Такова история неудачной попытки уничтожить филистерское государство, оставаясь на его собственной почве: в результате всему миру было дано наглядное доказательство того, что деспотизму необходимо присуще скотство и что он несовместим с человечностью. Скотские отношения могут быть поддержаны только посредством скотства. Теперь я покончил с нашей общей задачей, — я рассмотрел филистера и его государство. Вы не скажете, что я слишком высокого мнения о настоящем; но если я всё-таки не отчаиваюсь относительно настоящего, то потому только, что именно современное отчаянное положение вселяет в меня надежду. Я уж не говорю о неспособности господ и о равнодушии слуг и подданных, которые полагаются во всём на волю божию, — хотя обоих этих моментов, взятых вместе, было бы уже достаточно, чтобы довести дело до катастрофы. Я обращаю Ваше внимание только на то, что враги филистерства, т. е. все те, кто мыслит и страдает, достигли взаимопонимания, — а для этого раньше не было возможности, — и что даже пассивная система размножения подданных старого склада каждый день доставляет рекрутов на служение новому человечеству. А система промышленности и торговли, система собственности и эксплуатации людей ведёт ещё гораздо скорее, чем размножение населения, к расколу внутри теперешнего общества, — к расколу, от которого старая система не в состоянии исцелить, потому что она вообще не исцеляет и не творит, а только существует и наслаждается. Существование страдающего человечества, которое мыслит, и мыслящего человечества, которое подвергается угнетению, должно неизбежно стать поперёк горла пассивному, бессмысленно наслаждающемуся животному миру филистерства.
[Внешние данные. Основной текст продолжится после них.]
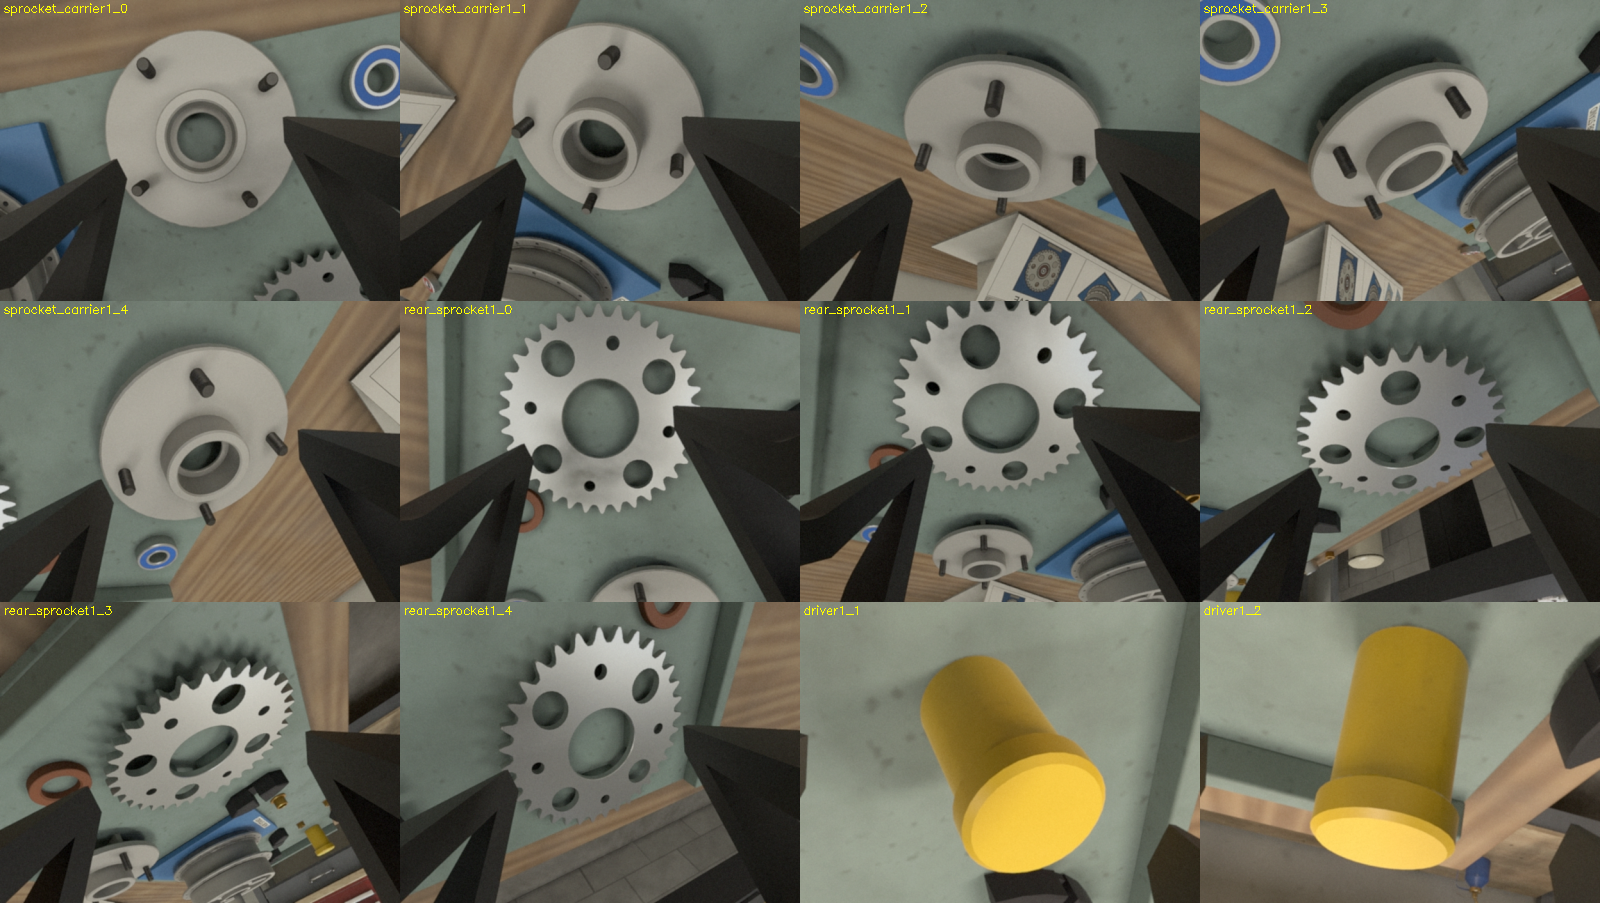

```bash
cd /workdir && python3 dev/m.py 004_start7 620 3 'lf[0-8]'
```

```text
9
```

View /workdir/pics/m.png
Наша же задача состоит в том, чтобы разоблачать старый мир и совершать положительную работу для образования нового мира. Чем больше времени будет предоставлено ходом событий мыслящему человечеству, чтобы осознать своё положение, а человечеству страдающему, чтобы сплотиться, — тем совершеннее будет плод, который зреет в недрах настоящего.
М. к Р.{117}
Крейцнах, сентябрь 1843 г.
Меня радует, что Вы приняли твёрдое решение и, оторвав свой взор от прошлого, обращаетесь мыслью вперёд, к новому предприятию[95]. Итак, в Париж, в этот старый университет философии — absit omen!{118} — и новую столицу нового мира! Что необходимо, то свершается. Я поэтому не сомневаюсь, что можно будет устранить все трудности, значительность которых я вполне сознаю.
Впрочем, удастся ли это предприятие или нет, я, во всяком случае, буду в Париже к концу этого месяца, так как здешний воздух делает человека крепостным, и я не вижу в Германии решительно никакой возможности для свободной деятельности.
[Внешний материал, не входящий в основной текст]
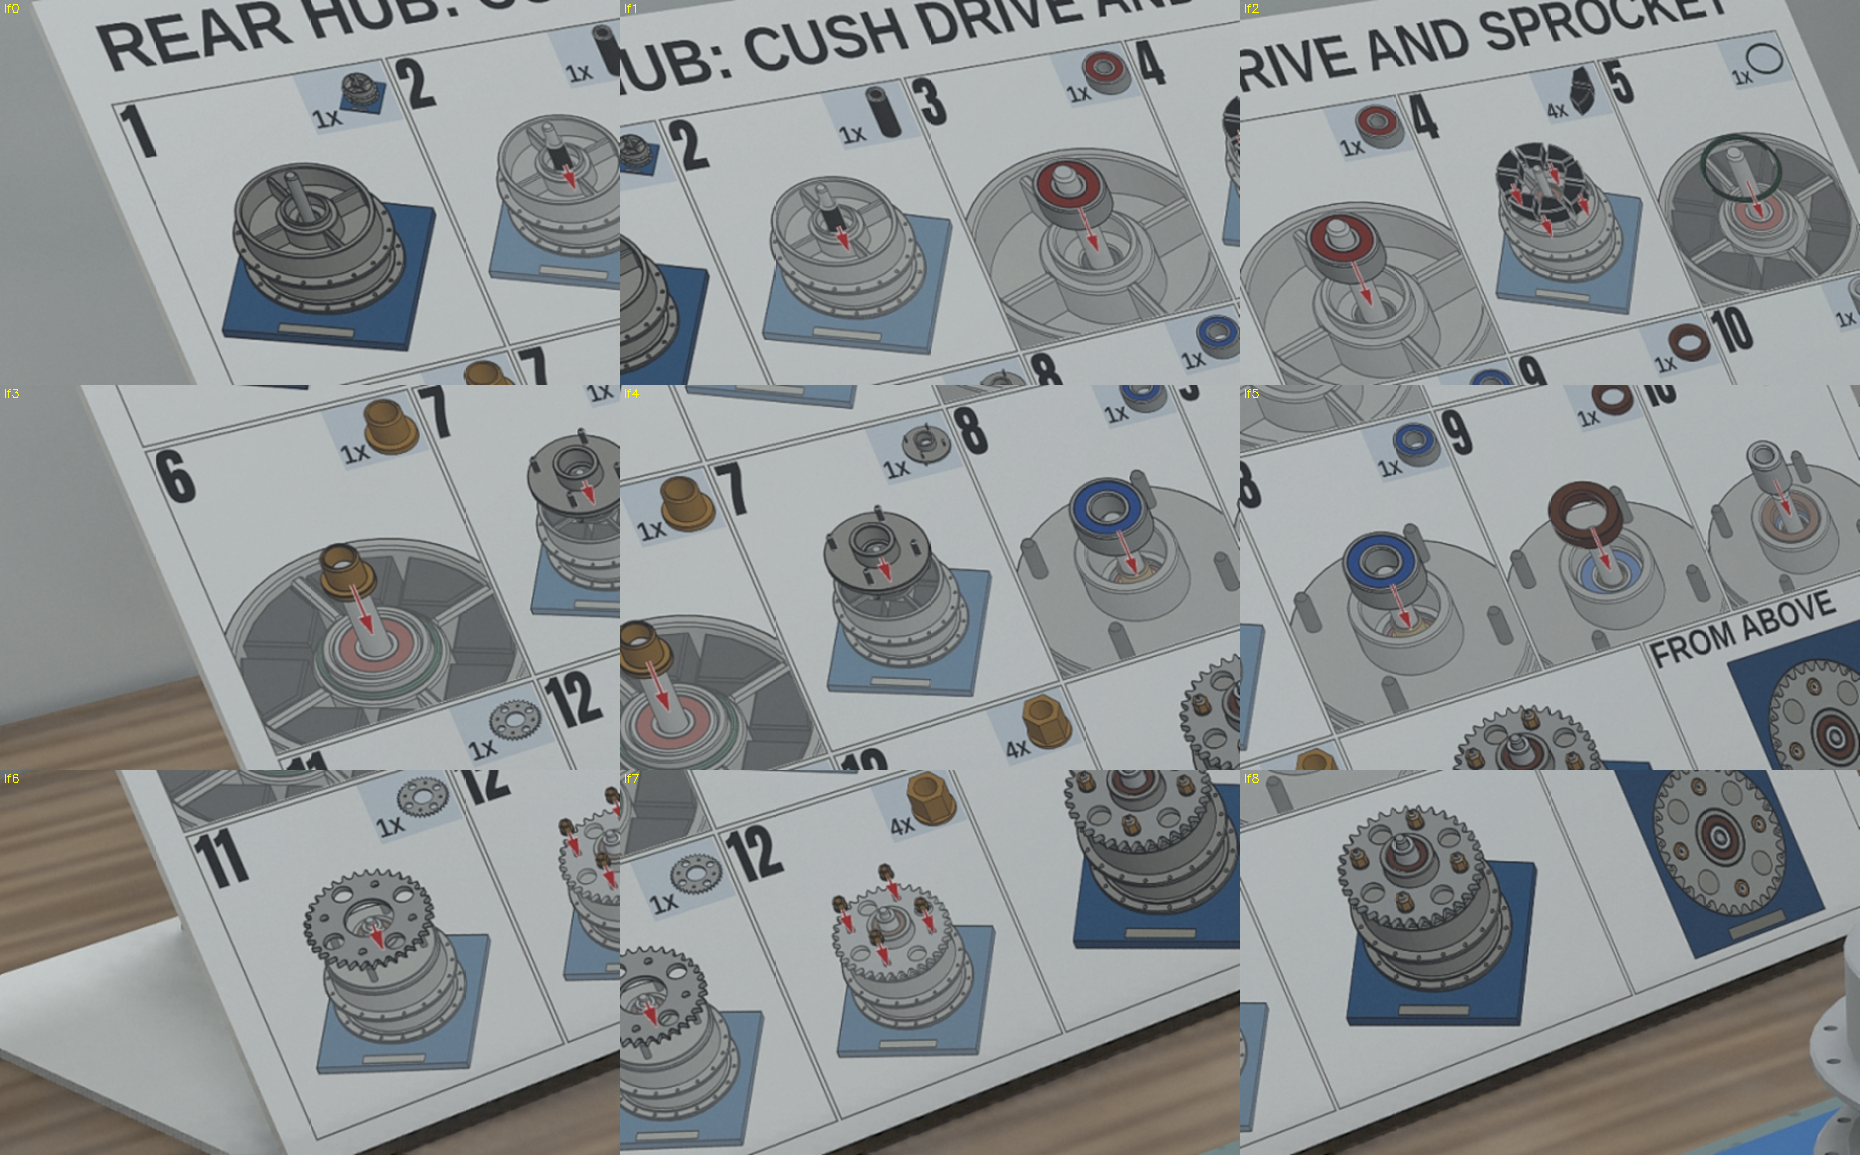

В Германии всё насильственно подавляется, в ней настала пора настоящей анархии ума, воцарилась воплощённая глупость; Цюрих же повинуется приказаниям из Берлина. Становится поэтому всё очевиднее, что необходимо искать новый сборный пункт для истинно мыслящих и независимых голов. Я убеждён, что наш план отвечает действительной потребности, а ведь действительные потребности должны же найти себе и действительное удовлетворение. Итак, я не сомневаюсь в успехе, если только мы возьмёмся серьёзно за дело.
Едва ли не более важными, чем внешние препятствия, кажутся мне внутренние трудности. Хотя не существует сомнений насчёт вопроса — «откуда?», но зато господствует большая путаница относительно вопроса: «куда?». Не говоря уже о всеобщей анархии в воззрениях различных реформаторов, каждый из них вынужден признаться себе самому, что он не имеет точного представления о том, каково должно быть будущее. Между тем, преимущество нового направления как раз в том и заключается, что мы не стремимся догматически предвосхитить будущее, а желаем только посредством критики старого мира найти новый мир. До сих пор философы имели в своём письменном столе разрешение всех загадок, и глупому непосвящённому миру оставалось только раскрыть рот, чтобы ловить жареных рябчиков абсолютной науки. Теперь философия стала мирской; это неопровержимо доказывается тем, что само философское сознание не только внешним, но и внутренним образом втянуто в водоворот борьбы. Но если конструирование будущего и провозглашение раз навсегда готовых решений для всех грядущих времён не есть наше дело, то тем определённее мы знаем, что нам нужно совершить в настоящем, — я говорю о беспощадной критике всего существующего, беспощадной в двух смыслах: эта критика не страшится собственных выводов и не отступает перед столкновением с властями предержащими.